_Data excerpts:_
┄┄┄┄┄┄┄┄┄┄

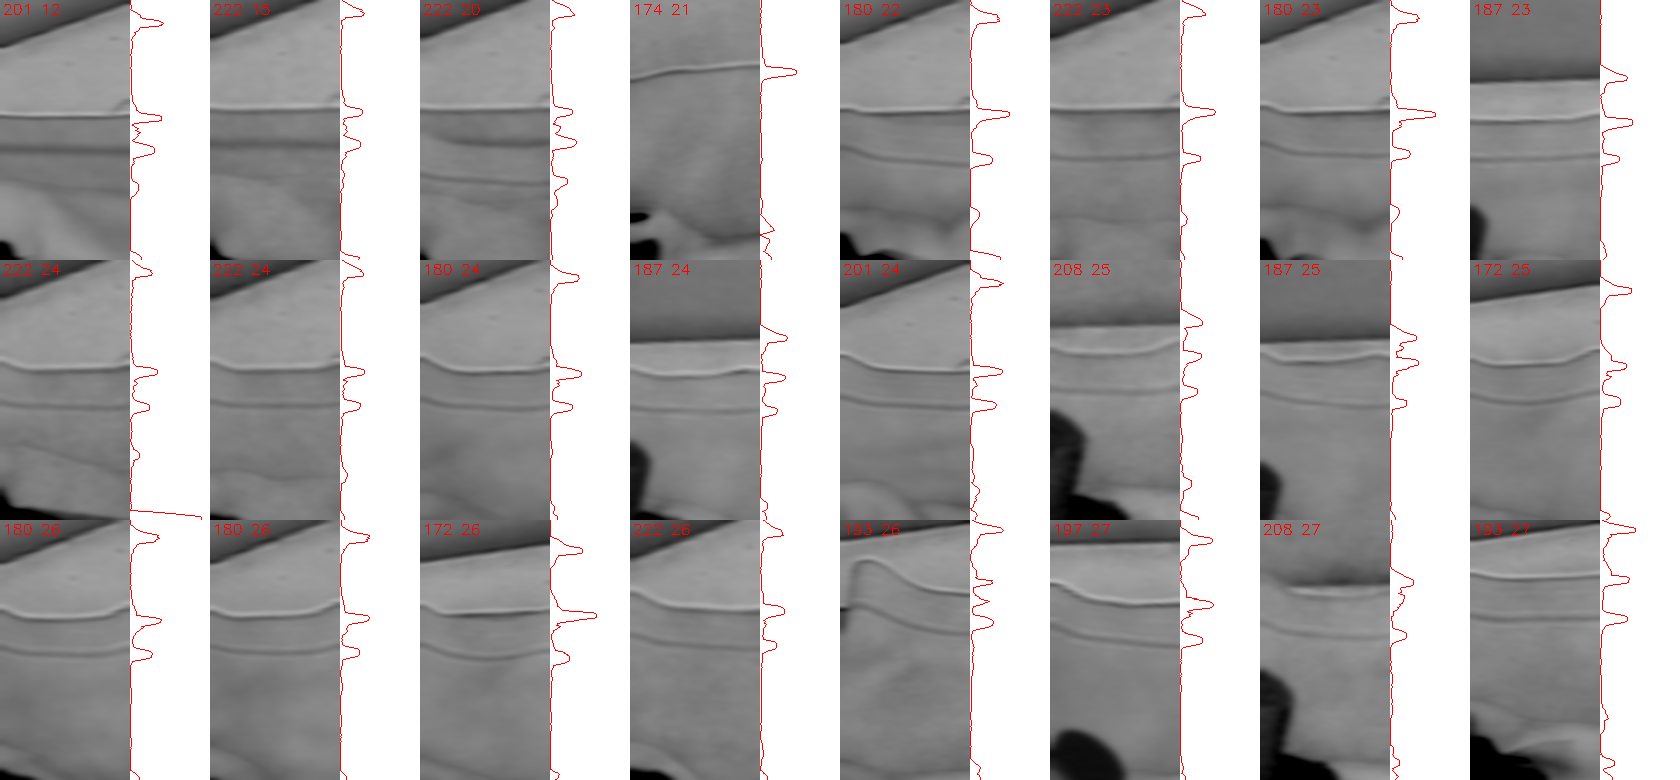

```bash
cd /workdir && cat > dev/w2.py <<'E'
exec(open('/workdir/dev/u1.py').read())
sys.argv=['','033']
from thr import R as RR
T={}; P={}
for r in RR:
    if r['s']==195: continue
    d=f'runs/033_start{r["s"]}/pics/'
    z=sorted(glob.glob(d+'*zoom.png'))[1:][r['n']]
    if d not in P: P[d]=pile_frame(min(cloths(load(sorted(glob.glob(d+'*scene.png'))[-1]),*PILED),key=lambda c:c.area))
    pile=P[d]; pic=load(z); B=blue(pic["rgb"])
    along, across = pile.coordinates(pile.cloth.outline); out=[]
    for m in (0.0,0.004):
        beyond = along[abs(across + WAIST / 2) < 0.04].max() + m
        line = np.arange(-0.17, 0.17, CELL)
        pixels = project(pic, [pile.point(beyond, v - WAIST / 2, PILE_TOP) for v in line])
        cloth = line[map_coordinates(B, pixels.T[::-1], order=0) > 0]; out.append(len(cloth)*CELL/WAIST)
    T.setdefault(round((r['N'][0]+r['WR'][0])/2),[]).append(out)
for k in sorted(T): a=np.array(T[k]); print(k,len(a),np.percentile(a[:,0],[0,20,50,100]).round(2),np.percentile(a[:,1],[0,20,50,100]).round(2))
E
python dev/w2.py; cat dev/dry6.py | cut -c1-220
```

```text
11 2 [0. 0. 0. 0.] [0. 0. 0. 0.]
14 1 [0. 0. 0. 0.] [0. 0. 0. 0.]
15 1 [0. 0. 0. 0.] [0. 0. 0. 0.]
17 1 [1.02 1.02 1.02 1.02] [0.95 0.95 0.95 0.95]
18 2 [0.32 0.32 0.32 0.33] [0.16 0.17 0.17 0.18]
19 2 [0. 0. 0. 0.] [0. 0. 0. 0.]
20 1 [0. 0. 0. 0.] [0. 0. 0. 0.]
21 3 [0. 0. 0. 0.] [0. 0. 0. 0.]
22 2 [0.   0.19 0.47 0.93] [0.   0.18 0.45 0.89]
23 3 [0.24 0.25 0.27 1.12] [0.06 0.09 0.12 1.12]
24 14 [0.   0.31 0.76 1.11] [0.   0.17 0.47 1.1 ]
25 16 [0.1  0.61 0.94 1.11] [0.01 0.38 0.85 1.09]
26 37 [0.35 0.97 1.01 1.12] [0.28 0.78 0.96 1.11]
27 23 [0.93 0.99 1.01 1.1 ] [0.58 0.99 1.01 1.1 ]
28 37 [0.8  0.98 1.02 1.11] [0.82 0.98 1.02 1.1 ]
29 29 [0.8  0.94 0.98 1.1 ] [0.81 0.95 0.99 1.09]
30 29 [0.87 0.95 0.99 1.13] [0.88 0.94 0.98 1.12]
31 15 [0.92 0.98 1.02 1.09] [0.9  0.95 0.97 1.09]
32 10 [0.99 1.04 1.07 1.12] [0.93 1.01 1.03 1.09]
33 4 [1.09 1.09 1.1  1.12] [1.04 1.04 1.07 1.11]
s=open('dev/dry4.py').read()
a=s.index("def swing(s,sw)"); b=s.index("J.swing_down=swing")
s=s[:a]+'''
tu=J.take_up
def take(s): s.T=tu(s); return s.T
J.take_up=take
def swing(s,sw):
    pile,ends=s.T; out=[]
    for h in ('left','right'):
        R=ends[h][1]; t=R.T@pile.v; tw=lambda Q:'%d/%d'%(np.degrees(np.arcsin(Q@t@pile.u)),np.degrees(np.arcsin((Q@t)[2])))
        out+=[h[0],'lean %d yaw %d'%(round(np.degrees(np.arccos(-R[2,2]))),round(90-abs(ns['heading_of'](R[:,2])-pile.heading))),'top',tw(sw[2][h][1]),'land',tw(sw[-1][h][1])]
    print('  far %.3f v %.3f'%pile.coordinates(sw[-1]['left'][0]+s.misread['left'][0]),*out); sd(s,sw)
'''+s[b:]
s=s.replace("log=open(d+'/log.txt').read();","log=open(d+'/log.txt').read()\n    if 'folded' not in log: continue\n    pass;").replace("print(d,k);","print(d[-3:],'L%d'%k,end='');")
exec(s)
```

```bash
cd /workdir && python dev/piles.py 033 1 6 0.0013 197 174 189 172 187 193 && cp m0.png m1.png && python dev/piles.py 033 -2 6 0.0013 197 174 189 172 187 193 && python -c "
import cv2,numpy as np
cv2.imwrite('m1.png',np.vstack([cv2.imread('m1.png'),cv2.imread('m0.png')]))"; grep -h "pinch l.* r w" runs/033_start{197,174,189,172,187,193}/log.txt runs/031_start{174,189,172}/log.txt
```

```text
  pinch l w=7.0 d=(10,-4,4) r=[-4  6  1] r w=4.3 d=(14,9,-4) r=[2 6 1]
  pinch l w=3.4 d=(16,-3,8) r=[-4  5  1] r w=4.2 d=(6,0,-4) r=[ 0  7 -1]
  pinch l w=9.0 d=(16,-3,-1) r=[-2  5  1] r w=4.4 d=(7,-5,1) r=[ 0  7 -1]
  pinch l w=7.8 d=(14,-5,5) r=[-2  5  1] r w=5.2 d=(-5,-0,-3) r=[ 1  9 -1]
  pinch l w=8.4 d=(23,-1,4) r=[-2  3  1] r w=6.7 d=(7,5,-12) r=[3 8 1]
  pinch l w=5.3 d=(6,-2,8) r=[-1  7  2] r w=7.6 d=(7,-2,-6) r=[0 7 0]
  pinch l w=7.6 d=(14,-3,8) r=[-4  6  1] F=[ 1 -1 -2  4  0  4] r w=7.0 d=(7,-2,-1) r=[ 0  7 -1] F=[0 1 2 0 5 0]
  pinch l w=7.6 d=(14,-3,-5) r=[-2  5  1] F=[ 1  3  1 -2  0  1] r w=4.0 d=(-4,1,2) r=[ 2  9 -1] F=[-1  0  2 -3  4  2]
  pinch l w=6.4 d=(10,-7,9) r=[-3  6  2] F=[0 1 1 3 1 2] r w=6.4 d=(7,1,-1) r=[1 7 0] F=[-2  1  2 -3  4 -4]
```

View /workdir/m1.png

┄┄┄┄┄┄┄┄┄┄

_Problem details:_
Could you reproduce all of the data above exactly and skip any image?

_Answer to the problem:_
```bash
cd /workdir && cat > dev/w2.py <<'E'
exec(open('/workdir/dev/u1.py').read())
sys.argv=['','033']
from thr import R as RR
T={}; P={}
for r in RR:
    if r['s']==195: continue
    d=f'runs/033_start{r["s"]}/pics/'
    z=sorted(glob.glob(d+'*zoom.png'))[1:][r['n']]
    if d not in P: P[d]=pile_frame(min(cloths(load(sorted(glob.glob(d+'*scene.png'))[-1]),*PILED),key=lambda c:c.area))
    pile=P[d]; pic=load(z); B=blue(pic["rgb"])
    along, across = pile.coordinates(pile.cloth.outline); out=[]
    for m in (0.0,0.004):
        beyond = along[abs(across + WAIST / 2) < 0.04].max() + m
        line = np.arange(-0.17, 0.17, CELL)
        pixels = project(pic, [pile.point(beyond, v - WAIST / 2, PILE_TOP) for v in line])
        cloth = line[map_coordinates(B, pixels.T[::-1], order=0) > 0]; out.append(len(cloth)*CELL/WAIST)
    T.setdefault(round((r['N'][0]+r['WR'][0])/2),[]).append(out)
for k in sorted(T): a=np.array(T[k]); print(k,len(a),np.percentile(a[:,0],[0,20,50,100]).round(2),np.percentile(a[:,1],[0,20,50,100]).round(2))
E
python dev/w2.py; cat dev/dry6.py | cut -c1-220
```

```text
11 2 [0. 0. 0. 0.] [0. 0. 0. 0.]
14 1 [0. 0. 0. 0.] [0. 0. 0. 0.]
15 1 [0. 0. 0. 0.] [0. 0. 0. 0.]
17 1 [1.02 1.02 1.02 1.02] [0.95 0.95 0.95 0.95]
18 2 [0.32 0.32 0.32 0.33] [0.16 0.17 0.17 0.18]
19 2 [0. 0. 0. 0.] [0. 0. 0. 0.]
20 1 [0. 0. 0. 0.] [0. 0. 0. 0.]
21 3 [0. 0. 0. 0.] [0. 0. 0. 0.]
22 2 [0.   0.19 0.47 0.93] [0.   0.18 0.45 0.89]
23 3 [0.24 0.25 0.27 1.12] [0.06 0.09 0.12 1.12]
24 14 [0.   0.31 0.76 1.11] [0.   0.17 0.47 1.1 ]
25 16 [0.1  0.61 0.94 1.11] [0.01 0.38 0.85 1.09]
26 37 [0.35 0.97 1.01 1.12] [0.28 0.78 0.96 1.11]
27 23 [0.93 0.99 1.01 1.1 ] [0.58 0.99 1.01 1.1 ]
28 37 [0.8  0.98 1.02 1.11] [0.82 0.98 1.02 1.1 ]
29 29 [0.8  0.94 0.98 1.1 ] [0.81 0.95 0.99 1.09]
30 29 [0.87 0.95 0.99 1.13] [0.88 0.94 0.98 1.12]
31 15 [0.92 0.98 1.02 1.09] [0.9  0.95 0.97 1.09]
32 10 [0.99 1.04 1.07 1.12] [0.93 1.01 1.03 1.09]
33 4 [1.09 1.09 1.1  1.12] [1.04 1.04 1.07 1.11]
s=open('dev/dry4.py').read()
a=s.index("def swing(s,sw)"); b=s.index("J.swing_down=swing")
s=s[:a]+'''
tu=J.take_up
def take(s): s.T=tu(s); return s.T
J.take_up=take
def swing(s,sw):
    pile,ends=s.T; out=[]
    for h in ('left','right'):
        R=ends[h][1]; t=R.T@pile.v; tw=lambda Q:'%d/%d'%(np.degrees(np.arcsin(Q@t@pile.u)),np.degrees(np.arcsin((Q@t)[2])))
        out+=[h[0],'lean %d yaw %d'%(round(np.degrees(np.arccos(-R[2,2]))),round(90-abs(ns['heading_of'](R[:,2])-pile.heading))),'top',tw(sw[2][h][1]),'land',tw(sw[-1][h][1])]
    print('  far %.3f v %.3f'%pile.coordinates(sw[-1]['left'][0]+s.misread['left'][0]),*out); sd(s,sw)
'''+s[b:]
s=s.replace("log=open(d+'/log.txt').read();","log=open(d+'/log.txt').read()\n    if 'folded' not in log: continue\n    pass;").replace("print(d,k);","print(d[-3:],'L%d'%k,end='');")
exec(s)
```

```bash
cd /workdir && python dev/piles.py 033 1 6 0.0013 197 174 189 172 187 193 && cp m0.png m1.png && python dev/piles.py 033 -2 6 0.0013 197 174 189 172 187 193 && python -c "
import cv2,numpy as np
cv2.imwrite('m1.png',np.vstack([cv2.imread('m1.png'),cv2.imread('m0.png')]))"; grep -h "pinch l.* r w" runs/033_start{197,174,189,172,187,193}/log.txt runs/031_start{174,189,172}/log.txt
```

```text
  pinch l w=7.0 d=(10,-4,4) r=[-4  6  1] r w=4.3 d=(14,9,-4) r=[2 6 1]
  pinch l w=3.4 d=(16,-3,8) r=[-4  5  1] r w=4.2 d=(6,0,-4) r=[ 0  7 -1]
  pinch l w=9.0 d=(16,-3,-1) r=[-2  5  1] r w=4.4 d=(7,-5,1) r=[ 0  7 -1]
  pinch l w=7.8 d=(14,-5,5) r=[-2  5  1] r w=5.2 d=(-5,-0,-3) r=[ 1  9 -1]
  pinch l w=8.4 d=(23,-1,4) r=[-2  3  1] r w=6.7 d=(7,5,-12) r=[3 8 1]
  pinch l w=5.3 d=(6,-2,8) r=[-1  7  2] r w=7.6 d=(7,-2,-6) r=[0 7 0]
  pinch l w=7.6 d=(14,-3,8) r=[-4  6  1] F=[ 1 -1 -2  4  0  4] r w=7.0 d=(7,-2,-1) r=[ 0  7 -1] F=[0 1 2 0 5 0]
  pinch l w=7.6 d=(14,-3,-5) r=[-2  5  1] F=[ 1  3  1 -2  0  1] r w=4.0 d=(-4,1,2) r=[ 2  9 -1] F=[-1  0  2 -3  4  2]
  pinch l w=6.4 d=(10,-7,9) r=[-3  6  2] F=[0 1 1 3 1 2] r w=6.4 d=(7,1,-1) r=[1 7 0] F=[-2  1  2 -3  4 -4]
```

View /workdir/m1.png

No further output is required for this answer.